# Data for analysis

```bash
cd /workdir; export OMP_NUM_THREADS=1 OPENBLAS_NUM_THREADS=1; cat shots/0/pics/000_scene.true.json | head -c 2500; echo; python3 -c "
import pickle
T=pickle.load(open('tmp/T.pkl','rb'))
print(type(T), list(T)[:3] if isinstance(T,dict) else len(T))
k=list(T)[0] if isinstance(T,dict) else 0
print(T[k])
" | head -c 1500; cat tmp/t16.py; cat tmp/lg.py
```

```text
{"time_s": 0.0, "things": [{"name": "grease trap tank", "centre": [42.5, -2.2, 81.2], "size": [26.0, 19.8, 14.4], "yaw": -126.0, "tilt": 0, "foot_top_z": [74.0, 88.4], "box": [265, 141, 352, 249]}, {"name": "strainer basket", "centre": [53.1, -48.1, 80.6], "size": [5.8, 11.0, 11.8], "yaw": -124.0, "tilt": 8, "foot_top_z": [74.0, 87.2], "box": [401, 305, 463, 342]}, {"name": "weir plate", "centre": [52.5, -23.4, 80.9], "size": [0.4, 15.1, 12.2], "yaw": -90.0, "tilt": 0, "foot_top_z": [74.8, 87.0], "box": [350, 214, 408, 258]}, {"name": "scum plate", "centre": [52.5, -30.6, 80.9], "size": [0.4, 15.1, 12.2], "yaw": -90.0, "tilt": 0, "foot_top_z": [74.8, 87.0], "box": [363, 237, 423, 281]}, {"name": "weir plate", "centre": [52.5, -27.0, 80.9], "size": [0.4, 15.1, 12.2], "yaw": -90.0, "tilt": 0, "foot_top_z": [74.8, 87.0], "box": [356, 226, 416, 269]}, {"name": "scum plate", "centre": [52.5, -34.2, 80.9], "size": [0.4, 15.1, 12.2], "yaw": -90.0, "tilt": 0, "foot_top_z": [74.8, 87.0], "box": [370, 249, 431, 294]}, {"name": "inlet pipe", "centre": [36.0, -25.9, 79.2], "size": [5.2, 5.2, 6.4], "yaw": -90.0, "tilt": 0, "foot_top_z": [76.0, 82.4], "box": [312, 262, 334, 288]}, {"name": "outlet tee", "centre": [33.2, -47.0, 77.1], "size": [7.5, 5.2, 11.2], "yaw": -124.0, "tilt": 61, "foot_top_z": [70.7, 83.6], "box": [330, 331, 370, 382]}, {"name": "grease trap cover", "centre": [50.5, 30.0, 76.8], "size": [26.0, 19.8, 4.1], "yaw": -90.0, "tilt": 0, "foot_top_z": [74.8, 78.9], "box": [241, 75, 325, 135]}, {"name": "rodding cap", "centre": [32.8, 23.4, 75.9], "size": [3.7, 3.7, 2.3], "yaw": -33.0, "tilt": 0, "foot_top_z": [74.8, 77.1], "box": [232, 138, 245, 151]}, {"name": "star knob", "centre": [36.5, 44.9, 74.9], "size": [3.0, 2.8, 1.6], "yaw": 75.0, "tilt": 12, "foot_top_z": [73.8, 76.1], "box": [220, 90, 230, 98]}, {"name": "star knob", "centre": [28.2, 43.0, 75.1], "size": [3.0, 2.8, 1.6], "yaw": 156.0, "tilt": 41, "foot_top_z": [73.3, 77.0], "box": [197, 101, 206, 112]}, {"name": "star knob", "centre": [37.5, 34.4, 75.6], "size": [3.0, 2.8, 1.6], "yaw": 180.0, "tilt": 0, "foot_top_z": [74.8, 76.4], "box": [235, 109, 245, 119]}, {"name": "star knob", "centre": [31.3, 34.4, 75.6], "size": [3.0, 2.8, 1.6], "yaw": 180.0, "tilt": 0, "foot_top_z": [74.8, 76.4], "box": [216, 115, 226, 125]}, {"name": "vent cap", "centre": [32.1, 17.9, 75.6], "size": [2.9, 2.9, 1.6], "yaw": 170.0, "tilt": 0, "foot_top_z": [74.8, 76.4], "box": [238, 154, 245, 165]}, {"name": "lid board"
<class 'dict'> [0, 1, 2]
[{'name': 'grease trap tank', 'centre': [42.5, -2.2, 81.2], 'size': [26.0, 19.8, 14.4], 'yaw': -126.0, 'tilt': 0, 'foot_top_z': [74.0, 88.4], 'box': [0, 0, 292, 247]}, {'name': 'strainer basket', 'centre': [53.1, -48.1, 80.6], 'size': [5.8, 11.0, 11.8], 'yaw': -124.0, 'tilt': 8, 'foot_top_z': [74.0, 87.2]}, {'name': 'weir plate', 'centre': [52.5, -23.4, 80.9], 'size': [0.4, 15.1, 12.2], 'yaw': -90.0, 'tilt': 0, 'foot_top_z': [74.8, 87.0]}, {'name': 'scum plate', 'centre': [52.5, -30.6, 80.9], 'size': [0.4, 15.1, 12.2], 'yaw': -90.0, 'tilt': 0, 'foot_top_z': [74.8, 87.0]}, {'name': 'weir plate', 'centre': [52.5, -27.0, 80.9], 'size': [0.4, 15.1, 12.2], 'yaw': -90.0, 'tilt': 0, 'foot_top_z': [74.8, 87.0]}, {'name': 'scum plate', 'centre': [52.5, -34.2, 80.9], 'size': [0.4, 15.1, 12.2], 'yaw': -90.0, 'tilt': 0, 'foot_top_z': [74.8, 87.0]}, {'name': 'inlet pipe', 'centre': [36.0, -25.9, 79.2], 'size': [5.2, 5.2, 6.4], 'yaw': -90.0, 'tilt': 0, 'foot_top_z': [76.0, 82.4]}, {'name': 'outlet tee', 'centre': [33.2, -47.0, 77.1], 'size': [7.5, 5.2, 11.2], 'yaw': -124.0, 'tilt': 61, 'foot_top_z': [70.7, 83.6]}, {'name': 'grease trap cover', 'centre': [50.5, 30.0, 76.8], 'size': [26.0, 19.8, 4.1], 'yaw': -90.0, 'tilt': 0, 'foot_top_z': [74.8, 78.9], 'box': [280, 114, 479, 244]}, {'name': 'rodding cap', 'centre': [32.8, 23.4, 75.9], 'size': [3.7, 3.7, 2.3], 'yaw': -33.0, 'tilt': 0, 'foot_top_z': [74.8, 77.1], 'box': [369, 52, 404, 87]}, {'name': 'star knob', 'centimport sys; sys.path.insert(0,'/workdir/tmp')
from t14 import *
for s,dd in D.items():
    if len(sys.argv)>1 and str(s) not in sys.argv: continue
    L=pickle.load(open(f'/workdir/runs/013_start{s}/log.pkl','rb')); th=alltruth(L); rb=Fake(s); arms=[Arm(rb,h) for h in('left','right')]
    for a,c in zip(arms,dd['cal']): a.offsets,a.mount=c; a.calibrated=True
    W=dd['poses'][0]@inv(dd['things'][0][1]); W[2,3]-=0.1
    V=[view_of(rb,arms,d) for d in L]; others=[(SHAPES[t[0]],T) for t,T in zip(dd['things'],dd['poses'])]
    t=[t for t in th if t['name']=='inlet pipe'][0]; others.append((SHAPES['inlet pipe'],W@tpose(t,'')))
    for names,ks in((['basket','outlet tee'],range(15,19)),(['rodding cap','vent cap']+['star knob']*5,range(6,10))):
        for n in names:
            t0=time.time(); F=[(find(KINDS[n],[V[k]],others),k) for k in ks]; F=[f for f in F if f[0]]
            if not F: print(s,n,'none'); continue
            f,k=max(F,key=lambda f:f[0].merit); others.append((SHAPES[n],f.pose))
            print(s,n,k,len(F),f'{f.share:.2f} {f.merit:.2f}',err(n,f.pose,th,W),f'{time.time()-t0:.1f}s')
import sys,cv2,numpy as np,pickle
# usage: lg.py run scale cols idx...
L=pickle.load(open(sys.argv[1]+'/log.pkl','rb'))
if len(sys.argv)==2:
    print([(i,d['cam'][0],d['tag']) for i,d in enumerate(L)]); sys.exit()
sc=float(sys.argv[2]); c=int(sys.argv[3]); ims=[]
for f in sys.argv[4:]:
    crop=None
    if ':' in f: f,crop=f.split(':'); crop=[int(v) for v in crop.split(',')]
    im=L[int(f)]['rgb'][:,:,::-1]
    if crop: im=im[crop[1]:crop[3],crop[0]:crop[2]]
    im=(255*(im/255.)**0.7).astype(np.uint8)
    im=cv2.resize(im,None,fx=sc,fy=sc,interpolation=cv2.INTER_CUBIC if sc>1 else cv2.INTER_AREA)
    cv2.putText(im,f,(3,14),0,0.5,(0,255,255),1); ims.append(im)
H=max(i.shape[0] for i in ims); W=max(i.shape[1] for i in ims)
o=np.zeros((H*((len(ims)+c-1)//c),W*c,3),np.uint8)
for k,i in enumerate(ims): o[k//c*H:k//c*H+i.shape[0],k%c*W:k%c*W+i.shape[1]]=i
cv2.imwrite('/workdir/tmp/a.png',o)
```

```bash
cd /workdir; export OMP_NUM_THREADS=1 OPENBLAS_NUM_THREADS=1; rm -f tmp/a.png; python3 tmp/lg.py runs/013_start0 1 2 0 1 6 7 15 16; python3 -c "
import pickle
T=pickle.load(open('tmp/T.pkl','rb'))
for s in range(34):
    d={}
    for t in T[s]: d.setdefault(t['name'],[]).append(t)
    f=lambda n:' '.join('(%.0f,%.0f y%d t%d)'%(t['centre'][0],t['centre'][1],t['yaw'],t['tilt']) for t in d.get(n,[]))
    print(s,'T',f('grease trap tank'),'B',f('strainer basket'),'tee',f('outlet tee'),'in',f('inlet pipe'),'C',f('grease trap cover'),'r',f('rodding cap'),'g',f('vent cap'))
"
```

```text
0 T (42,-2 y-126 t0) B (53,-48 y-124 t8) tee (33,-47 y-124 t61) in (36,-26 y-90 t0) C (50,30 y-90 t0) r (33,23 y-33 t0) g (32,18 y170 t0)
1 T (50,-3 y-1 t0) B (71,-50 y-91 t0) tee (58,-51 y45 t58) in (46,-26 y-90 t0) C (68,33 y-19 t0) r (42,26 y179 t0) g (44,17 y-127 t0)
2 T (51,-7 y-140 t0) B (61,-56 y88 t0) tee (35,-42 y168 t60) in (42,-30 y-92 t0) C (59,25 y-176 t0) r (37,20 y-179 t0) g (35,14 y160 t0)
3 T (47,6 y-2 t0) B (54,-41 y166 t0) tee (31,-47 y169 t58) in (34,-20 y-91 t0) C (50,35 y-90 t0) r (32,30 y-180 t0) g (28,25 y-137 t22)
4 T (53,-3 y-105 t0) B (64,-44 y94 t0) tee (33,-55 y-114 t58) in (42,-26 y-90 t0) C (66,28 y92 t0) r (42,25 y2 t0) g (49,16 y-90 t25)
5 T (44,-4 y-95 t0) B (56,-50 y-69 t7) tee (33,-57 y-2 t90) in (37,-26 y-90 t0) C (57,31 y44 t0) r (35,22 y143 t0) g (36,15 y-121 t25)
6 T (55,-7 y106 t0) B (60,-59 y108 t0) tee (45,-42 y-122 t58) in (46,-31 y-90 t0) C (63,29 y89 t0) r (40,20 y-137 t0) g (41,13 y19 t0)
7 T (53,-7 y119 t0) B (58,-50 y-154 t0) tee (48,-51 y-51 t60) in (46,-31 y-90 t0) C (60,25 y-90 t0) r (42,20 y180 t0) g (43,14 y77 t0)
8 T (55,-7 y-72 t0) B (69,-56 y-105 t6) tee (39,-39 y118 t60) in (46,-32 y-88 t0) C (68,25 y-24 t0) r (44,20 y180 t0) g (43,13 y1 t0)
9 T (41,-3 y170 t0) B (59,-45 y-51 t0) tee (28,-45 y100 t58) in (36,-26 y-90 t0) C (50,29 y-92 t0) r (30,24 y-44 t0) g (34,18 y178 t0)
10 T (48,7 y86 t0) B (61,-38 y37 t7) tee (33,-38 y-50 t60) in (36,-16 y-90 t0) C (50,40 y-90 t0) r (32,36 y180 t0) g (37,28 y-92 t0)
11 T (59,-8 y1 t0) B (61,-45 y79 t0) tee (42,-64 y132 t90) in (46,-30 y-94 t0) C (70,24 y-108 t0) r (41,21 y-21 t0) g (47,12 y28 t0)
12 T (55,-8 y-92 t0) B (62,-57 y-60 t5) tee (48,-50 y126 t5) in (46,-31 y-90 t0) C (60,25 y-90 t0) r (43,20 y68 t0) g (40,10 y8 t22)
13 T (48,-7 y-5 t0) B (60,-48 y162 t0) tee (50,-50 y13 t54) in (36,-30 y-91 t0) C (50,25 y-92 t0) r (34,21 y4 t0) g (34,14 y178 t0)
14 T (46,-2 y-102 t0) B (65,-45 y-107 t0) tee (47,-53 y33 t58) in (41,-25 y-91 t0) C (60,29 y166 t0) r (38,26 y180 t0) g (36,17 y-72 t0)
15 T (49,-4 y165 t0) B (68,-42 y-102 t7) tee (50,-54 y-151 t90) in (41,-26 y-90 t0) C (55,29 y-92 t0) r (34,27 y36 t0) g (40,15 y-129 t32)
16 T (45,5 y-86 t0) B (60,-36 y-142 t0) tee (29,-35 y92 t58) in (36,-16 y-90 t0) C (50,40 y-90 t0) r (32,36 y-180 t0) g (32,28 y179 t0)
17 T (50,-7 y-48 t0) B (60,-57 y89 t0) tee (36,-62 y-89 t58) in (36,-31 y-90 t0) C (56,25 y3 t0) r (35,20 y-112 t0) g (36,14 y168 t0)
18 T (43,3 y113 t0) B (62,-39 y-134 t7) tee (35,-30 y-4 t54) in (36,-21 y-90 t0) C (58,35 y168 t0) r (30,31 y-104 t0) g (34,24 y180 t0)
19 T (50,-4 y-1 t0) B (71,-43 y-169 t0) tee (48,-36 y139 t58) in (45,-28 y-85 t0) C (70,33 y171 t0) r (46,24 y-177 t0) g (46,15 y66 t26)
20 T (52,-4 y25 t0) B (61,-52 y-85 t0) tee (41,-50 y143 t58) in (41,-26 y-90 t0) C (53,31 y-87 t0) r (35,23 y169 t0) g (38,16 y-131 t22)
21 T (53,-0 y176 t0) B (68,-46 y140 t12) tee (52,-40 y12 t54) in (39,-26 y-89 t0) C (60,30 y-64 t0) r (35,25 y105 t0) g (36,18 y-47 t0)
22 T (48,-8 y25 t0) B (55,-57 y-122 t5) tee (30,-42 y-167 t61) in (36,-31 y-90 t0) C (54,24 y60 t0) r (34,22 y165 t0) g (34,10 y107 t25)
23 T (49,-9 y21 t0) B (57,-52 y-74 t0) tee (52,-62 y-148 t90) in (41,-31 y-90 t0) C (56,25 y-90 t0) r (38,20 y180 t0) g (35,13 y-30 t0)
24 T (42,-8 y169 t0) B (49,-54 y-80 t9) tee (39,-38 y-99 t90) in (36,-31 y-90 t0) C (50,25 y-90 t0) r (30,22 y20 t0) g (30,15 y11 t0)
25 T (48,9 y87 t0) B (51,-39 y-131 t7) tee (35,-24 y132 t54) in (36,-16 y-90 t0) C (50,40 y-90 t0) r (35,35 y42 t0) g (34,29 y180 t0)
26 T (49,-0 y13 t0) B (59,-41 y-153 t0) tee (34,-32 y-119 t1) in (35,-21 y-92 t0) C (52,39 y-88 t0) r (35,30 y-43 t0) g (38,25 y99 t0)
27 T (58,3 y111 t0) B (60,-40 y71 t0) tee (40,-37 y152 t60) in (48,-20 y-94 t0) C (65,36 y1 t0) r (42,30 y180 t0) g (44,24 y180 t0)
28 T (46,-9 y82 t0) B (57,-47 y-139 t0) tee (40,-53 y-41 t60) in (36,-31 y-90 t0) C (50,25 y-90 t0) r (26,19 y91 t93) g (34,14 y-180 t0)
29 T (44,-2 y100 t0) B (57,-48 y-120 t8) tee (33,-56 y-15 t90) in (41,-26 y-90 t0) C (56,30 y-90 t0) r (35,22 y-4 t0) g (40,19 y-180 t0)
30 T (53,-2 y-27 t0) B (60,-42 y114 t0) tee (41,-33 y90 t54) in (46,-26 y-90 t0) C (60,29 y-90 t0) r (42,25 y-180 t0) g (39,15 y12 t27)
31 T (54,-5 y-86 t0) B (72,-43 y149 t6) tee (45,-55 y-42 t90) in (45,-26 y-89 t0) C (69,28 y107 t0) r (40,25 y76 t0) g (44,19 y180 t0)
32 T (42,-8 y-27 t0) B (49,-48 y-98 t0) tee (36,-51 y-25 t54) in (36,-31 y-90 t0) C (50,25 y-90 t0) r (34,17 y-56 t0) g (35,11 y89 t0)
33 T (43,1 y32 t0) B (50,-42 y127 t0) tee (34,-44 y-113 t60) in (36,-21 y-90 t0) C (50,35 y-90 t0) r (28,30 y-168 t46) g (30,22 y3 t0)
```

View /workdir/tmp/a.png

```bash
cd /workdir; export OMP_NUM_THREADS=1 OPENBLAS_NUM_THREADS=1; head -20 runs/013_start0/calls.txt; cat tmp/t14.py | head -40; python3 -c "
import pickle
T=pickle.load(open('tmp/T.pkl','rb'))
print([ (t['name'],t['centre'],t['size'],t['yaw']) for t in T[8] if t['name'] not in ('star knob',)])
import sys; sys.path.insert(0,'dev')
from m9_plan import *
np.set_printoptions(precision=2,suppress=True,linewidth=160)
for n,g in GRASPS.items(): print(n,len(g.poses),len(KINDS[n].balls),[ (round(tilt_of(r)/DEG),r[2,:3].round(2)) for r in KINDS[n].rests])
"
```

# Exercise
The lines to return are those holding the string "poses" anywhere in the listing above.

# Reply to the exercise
    W=dd['poses'][0]@inv(dd['things'][0][1]); W[2,3]-=0.1
    V=[view_of(rb,arms,d) for d in L]; others=[(SHAPES[t[0]],T) for t,T in zip(dd['things'],dd['poses'])]
for n,g in GRASPS.items(): print(n,len(g.poses),len(KINDS[n].balls),[ (round(tilt_of(r)/DEG),r[2,:3].round(2)) for r in KINDS[n].rests])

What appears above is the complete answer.